Our research would specially focus on the single research question that “what potential threats and harms can IR 4.0 and its technologies cause to our industry and society”? Accordingly in the below sections, we would discuss what exactly IR 4.0 is and then the potential harms and negative consequences in detail, which can be resultant of IR 4.0 and its components or cyber physical systems. Further, it will end discussing the practical implications, future research & limitations and conclusion, while summing up the paper and proposing some measures. However, it should be noted that its perspective article, based on our own analysis and research and may differ from others perspective and research.
What Exactly is Industrial Revolution 4.0?
Industrial revolution 4.0 is about bringing revolutionary change in manufacturing technologies. It was initiated by Germans as strategic move aiming to create intelligent manufacturing units based on cyber physical systems, internet of things and cloud computing. Zhong et al., (2017). However now other countries like U.S, China, most of Europe are working on it and have inculcated this in their long term and strategic planning so as to strengthen their manufacturing processes and advance service innovation. IR 4.0 is all about introducing internet and related technologies in manufacturing processes whose main aim is to make industries more intelligent, resource efficient, adaptable and ergonomic (Wang & Wang, 2016). It got started from the Hannover Fair in 2011 and thus since then it has gained tremendous attention and focus all over the world by all segment whether academicians, politicians, government officials etc (Sung, 2018).
It’s basically integration of technological innovations like cyber physical systems, internet of things, cloud computing etc and their use throughout the manufacturing as well as logistics processes. These technologies will introduce completely new and novel ways of dealing all the processes, creating a flexible, self-organized and decentralized production system instead of previously used humanly controlled, centralized and classical approach (Bartodziej, 2017). Kagermann et al., (2013) defines IR 4.0 as “Industry 4.0 represents nothing less than the fourth industrial revolution, comprising 3D printing, Big data, Internet of Things, and Internet of Services, i.e., all the ingredients needed to facilitate smart manufacturing and logistics processes”. The authors Liao et al., (2017) consider the final report of the Industry 4.0 working group Kagermann et al., (2013) as the most recognized & renowned Industry 4.0 reference due to its citations and discusses the three essential integration features of IR 4.0 as “Horizontal integration”, “Vertical integration” and “End-to-End digital integration”. The authors Kagermann et al., (2013) explained these three integration features as following:
“The integration of various IT systems used in the different stages of the manufacturing and business planning processes that involve an exchange of materials, energy and information both within a company (e.g. inbound logistics, production, outbound logistics, marketing) and between several different companies (value networks)”

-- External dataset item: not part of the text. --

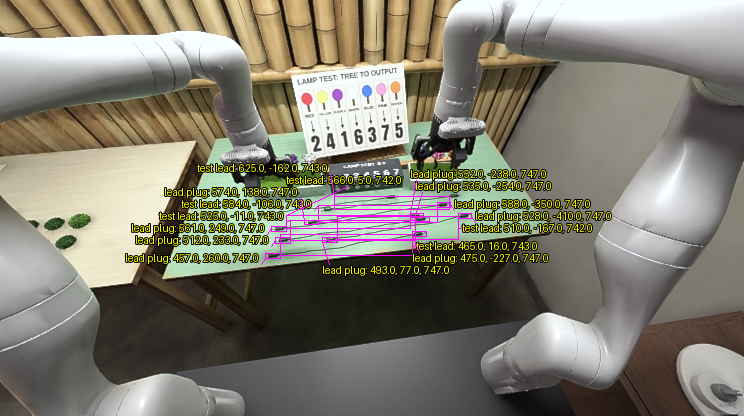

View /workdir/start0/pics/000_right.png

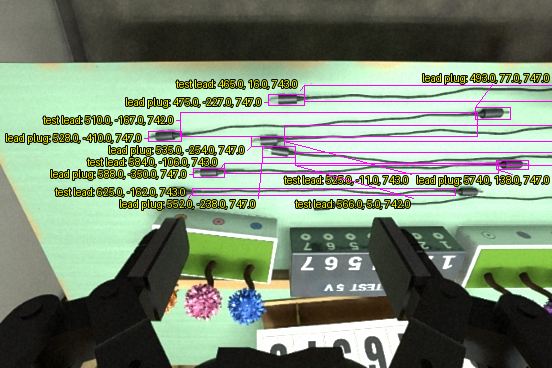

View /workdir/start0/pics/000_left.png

“The integration of the various IT systems at the different hierarchical levels (e.g. the actuator and sensor, control, production management, manufacturing and execution and corporate planning levels) in order to deliver an end-to-end solution”.
End-to-End Digital Integration
“Integration throughout the engineering process so that the digital and real worlds are integrated across a product’s entire value chain and across different companies, whilst also incorporating customer requirements”. Industrial revolution 4.0 should be considered as “Smart thinking” approach which would have effects on every walk of life along with industries and manufacturing processes. It will transform our lives to a new era of digitalization where everything would be expected to be smart like smart cities with respect to self-sustainability, energy supply, resources, logistics, and mobility solutions. With regards to the manufacturing processes, this technological revolution would make production processes to be upgraded at intelligent level by virtue of which decision will be taken dynamically for the resolution of the problems. Through the usage of artificial intelligence, these machines would learn by itself from previous experiences so as to reach at the optimum level of production and reaching the ultimate pathway for any specific product’s process and industrial practice Zhong et al., (2017) This would be made possible through the extensive usage of complex computational techniques, information and communication technologies, various devices like sensors, actuators, modern manufacturing technologies, intelligent devices, data analytics and their embedding. This embedding would enable highly intelligent human-machine manufacturing system whereby human interaction/involvement can be decreased due to the use of intelligent manufacturing system (Zhong et al., 2017).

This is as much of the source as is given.